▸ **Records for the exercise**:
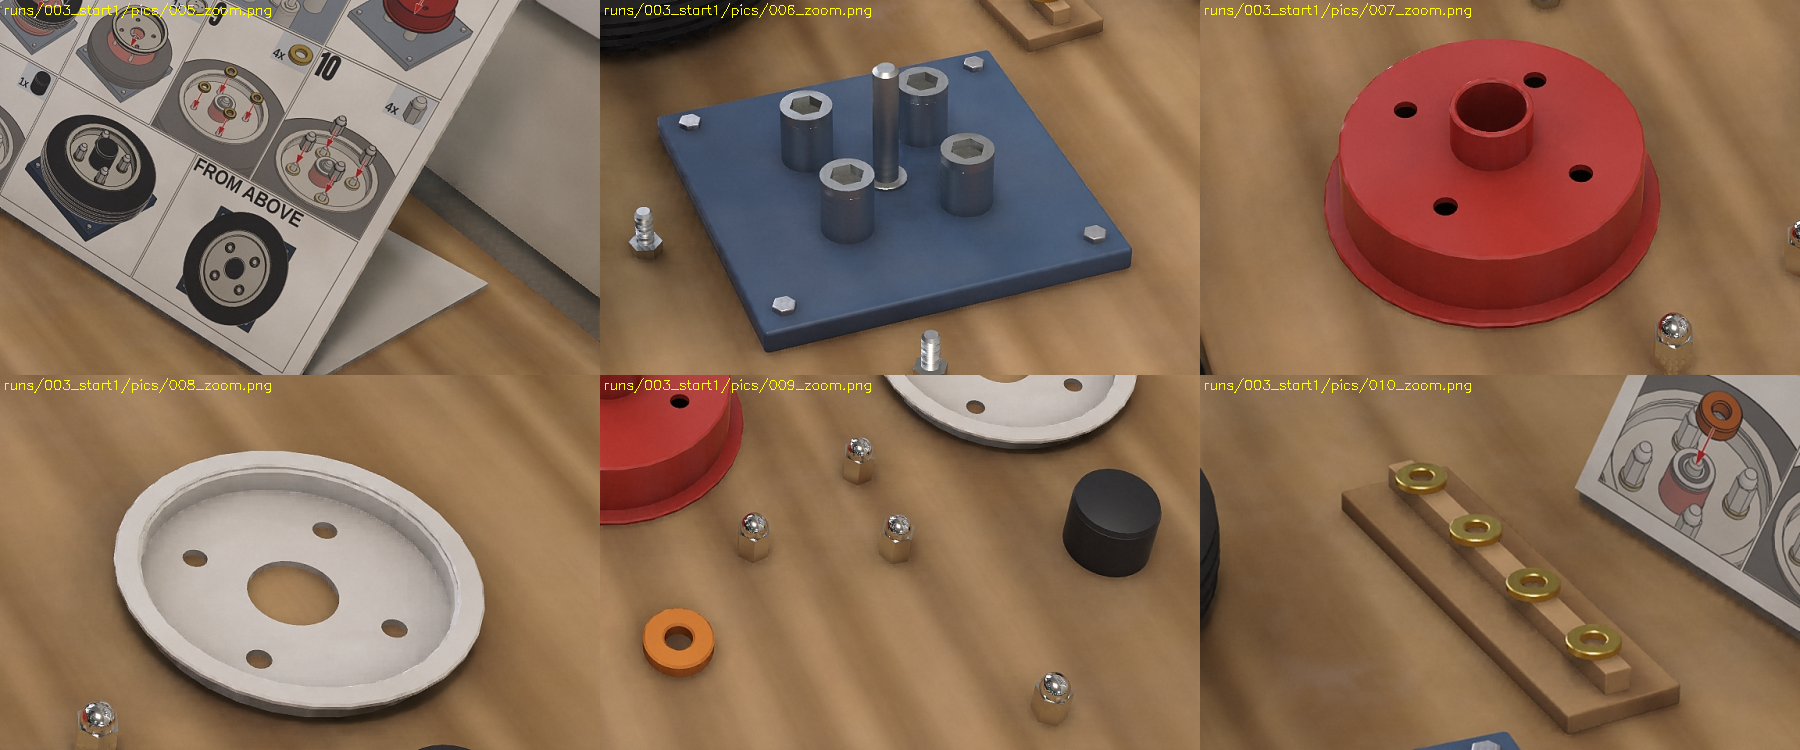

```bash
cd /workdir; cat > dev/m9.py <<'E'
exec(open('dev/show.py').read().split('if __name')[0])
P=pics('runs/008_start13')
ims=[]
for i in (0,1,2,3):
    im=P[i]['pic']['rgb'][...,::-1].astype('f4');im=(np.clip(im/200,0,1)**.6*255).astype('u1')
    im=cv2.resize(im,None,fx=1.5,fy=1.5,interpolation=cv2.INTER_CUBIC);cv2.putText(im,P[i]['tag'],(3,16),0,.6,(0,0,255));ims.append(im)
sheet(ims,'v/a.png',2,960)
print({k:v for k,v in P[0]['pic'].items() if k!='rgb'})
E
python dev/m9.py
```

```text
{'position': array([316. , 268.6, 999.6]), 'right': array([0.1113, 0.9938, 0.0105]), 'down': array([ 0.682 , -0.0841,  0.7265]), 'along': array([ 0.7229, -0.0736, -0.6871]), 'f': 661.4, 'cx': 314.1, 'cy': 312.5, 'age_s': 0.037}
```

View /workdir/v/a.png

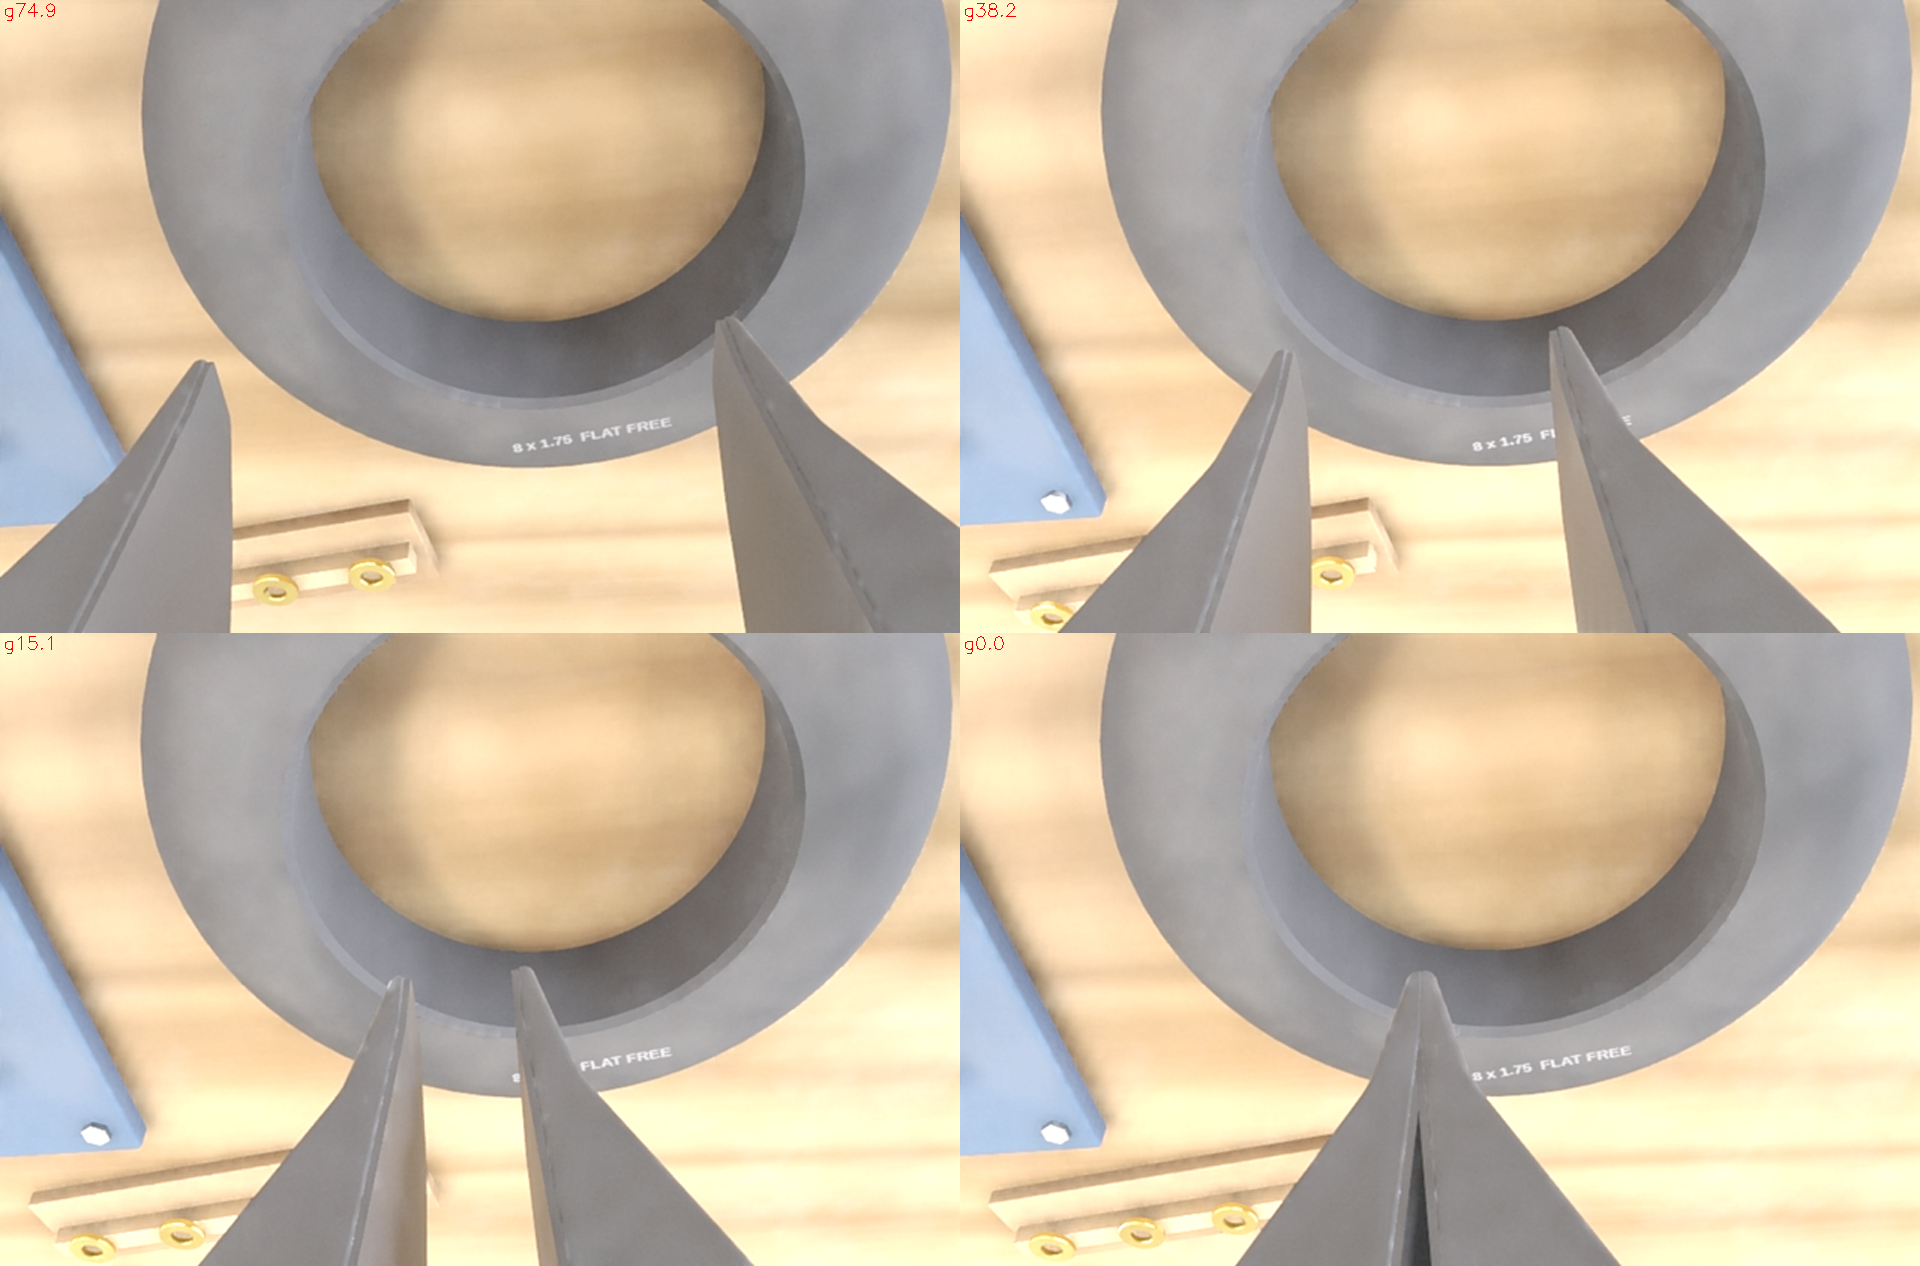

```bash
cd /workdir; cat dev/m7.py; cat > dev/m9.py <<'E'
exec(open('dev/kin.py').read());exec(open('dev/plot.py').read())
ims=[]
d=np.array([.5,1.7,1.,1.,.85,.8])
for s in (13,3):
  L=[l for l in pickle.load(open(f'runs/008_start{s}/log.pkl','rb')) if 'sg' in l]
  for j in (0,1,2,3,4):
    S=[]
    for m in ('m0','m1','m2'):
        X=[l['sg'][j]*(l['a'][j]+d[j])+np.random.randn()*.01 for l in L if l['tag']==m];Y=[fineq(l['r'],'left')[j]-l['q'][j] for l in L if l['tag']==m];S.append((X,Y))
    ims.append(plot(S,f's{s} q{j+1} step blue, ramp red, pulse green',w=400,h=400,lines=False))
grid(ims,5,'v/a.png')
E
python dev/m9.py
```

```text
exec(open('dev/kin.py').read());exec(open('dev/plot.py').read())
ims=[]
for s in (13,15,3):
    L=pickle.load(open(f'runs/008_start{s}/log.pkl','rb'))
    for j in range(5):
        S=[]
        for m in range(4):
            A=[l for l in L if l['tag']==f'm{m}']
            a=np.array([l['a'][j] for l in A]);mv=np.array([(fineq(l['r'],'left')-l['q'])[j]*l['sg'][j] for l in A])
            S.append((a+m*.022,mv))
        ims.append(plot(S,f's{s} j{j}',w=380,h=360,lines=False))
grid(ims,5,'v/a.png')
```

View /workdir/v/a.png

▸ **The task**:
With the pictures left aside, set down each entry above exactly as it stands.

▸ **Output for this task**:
```bash
cd /workdir; cat > dev/m9.py <<'E'
exec(open('dev/show.py').read().split('if __name')[0])
P=pics('runs/008_start13')
ims=[]
for i in (0,1,2,3):
    im=P[i]['pic']['rgb'][...,::-1].astype('f4');im=(np.clip(im/200,0,1)**.6*255).astype('u1')
    im=cv2.resize(im,None,fx=1.5,fy=1.5,interpolation=cv2.INTER_CUBIC);cv2.putText(im,P[i]['tag'],(3,16),0,.6,(0,0,255));ims.append(im)
sheet(ims,'v/a.png',2,960)
print({k:v for k,v in P[0]['pic'].items() if k!='rgb'})
E
python dev/m9.py
```

```text
{'position': array([316. , 268.6, 999.6]), 'right': array([0.1113, 0.9938, 0.0105]), 'down': array([ 0.682 , -0.0841,  0.7265]), 'along': array([ 0.7229, -0.0736, -0.6871]), 'f': 661.4, 'cx': 314.1, 'cy': 312.5, 'age_s': 0.037}
```

View /workdir/v/a.png


```bash
cd /workdir; cat dev/m7.py; cat > dev/m9.py <<'E'
exec(open('dev/kin.py').read());exec(open('dev/plot.py').read())
ims=[]
d=np.array([.5,1.7,1.,1.,.85,.8])
for s in (13,3):
  L=[l for l in pickle.load(open(f'runs/008_start{s}/log.pkl','rb')) if 'sg' in l]
  for j in (0,1,2,3,4):
    S=[]
    for m in ('m0','m1','m2'):
        X=[l['sg'][j]*(l['a'][j]+d[j])+np.random.randn()*.01 for l in L if l['tag']==m];Y=[fineq(l['r'],'left')[j]-l['q'][j] for l in L if l['tag']==m];S.append((X,Y))
    ims.append(plot(S,f's{s} q{j+1} step blue, ramp red, pulse green',w=400,h=400,lines=False))
grid(ims,5,'v/a.png')
E
python dev/m9.py
```

```text
exec(open('dev/kin.py').read());exec(open('dev/plot.py').read())
ims=[]
for s in (13,15,3):
    L=pickle.load(open(f'runs/008_start{s}/log.pkl','rb'))
    for j in range(5):
        S=[]
        for m in range(4):
            A=[l for l in L if l['tag']==f'm{m}']
            a=np.array([l['a'][j] for l in A]);mv=np.array([(fineq(l['r'],'left')-l['q'])[j]*l['sg'][j] for l in A])
            S.append((a+m*.022,mv))
        ims.append(plot(S,f's{s} j{j}',w=380,h=360,lines=False))
grid(ims,5,'v/a.png')
```

View /workdir/v/a.png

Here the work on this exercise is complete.